Otherwise, and regarding the subunits of NF-κB transcription factor in mammals, it would be important to consider that RelA:NF-κB1 heterodimer is the principal product that induces the canonical signalling pathway of inflammation. RelB:NF-κB2 constitutes the non-canonical or alternative activation pathway, leaving c-REL subunit as a secondary molecule in this process (Mulero et al. 2019). Interestingly, the upregulated expression of c-rel at 24 h found in our study after carrageenin injection could suggest an alternative pathway of activating inflammation in fish. Thus, c-REL homodimers could combinate activating the transcription of inflammation-related genes, since c-REL heterodimers with other NF-κB components have not been documented (Mulero et al. 2019). In addition, the trigger of a faster inflammatory response than in mammals could also explain that the expression of cytokine genes was not significantly altered in the time tested.

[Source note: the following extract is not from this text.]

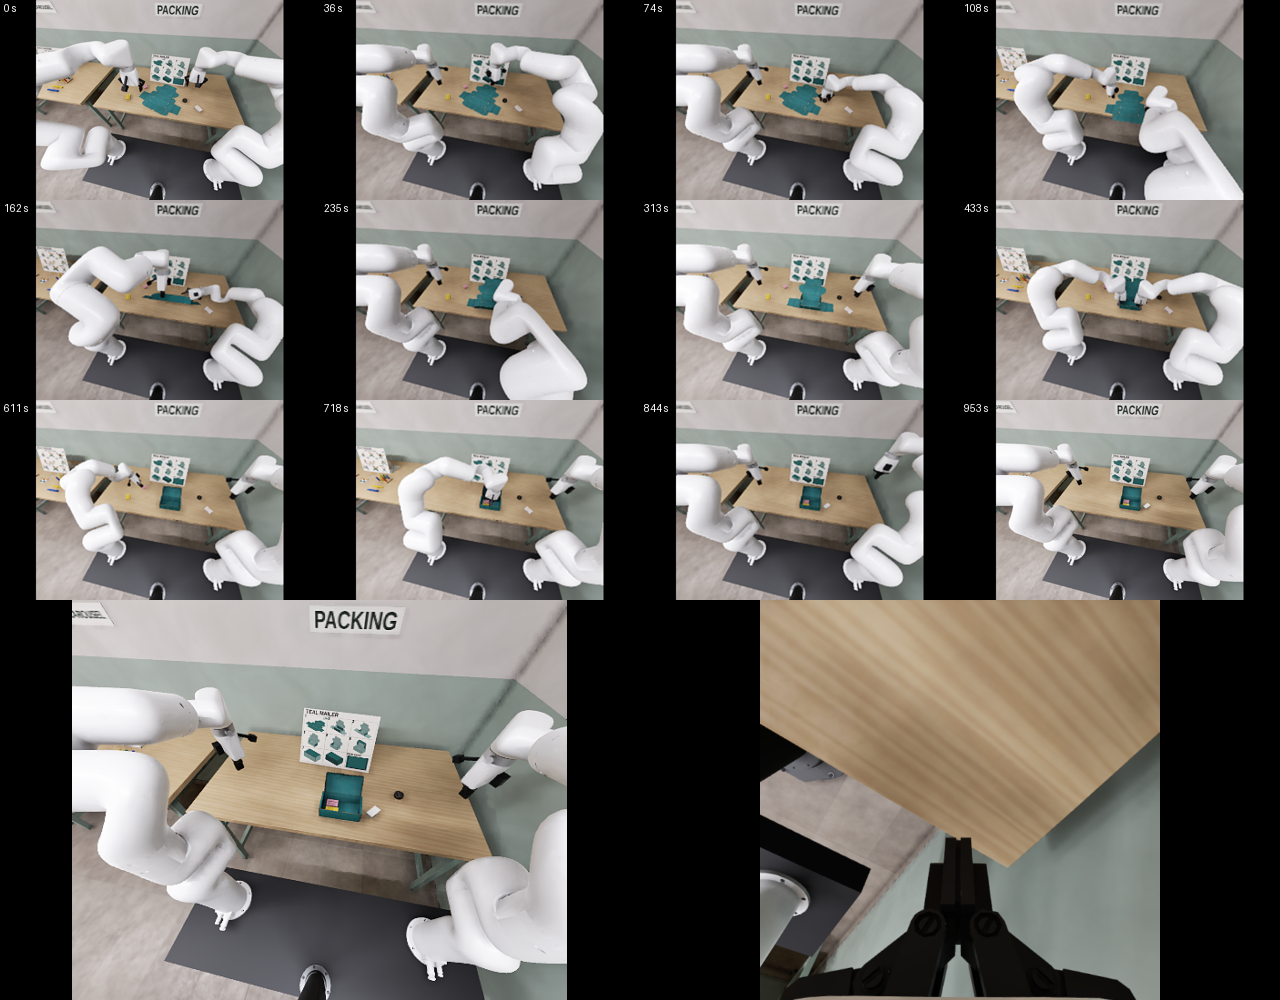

Taken together, these results suggest that the activation of these genes might be the first step in the termination of the innate immune response in order to restore homeostasis (Gugasyan et al. 2004).

Conclusion

These results indicate that the molecules involved in the inflammatory process, especially the proteins involved in the regulation of the inflammatory response, are mostly conserved among fish species, but their main functions can vary depending on the species due to the different orthologues present in each. Furthermore, the inflammation induced by subcutaneous carrageenin injection (at least at the tested dose) in the gilthead seabream abates within hours. The mechanisms necessary to terminate the inflammation response and recover skin homeostasis are activated between 12 and 24 h after injection. The in silico and gene expression analyses performed in this study might contribute to the identification of the main mechanisms of the acute inflammatory response. Our results have implications not only for applications in the aquaculture sector but also for basic research. Future studies using this characteristic pro-inflammatory mucopolysaccharide are needed to elucidate the complex mechanism of inflammation related to diseases or dietary supplementation in fish.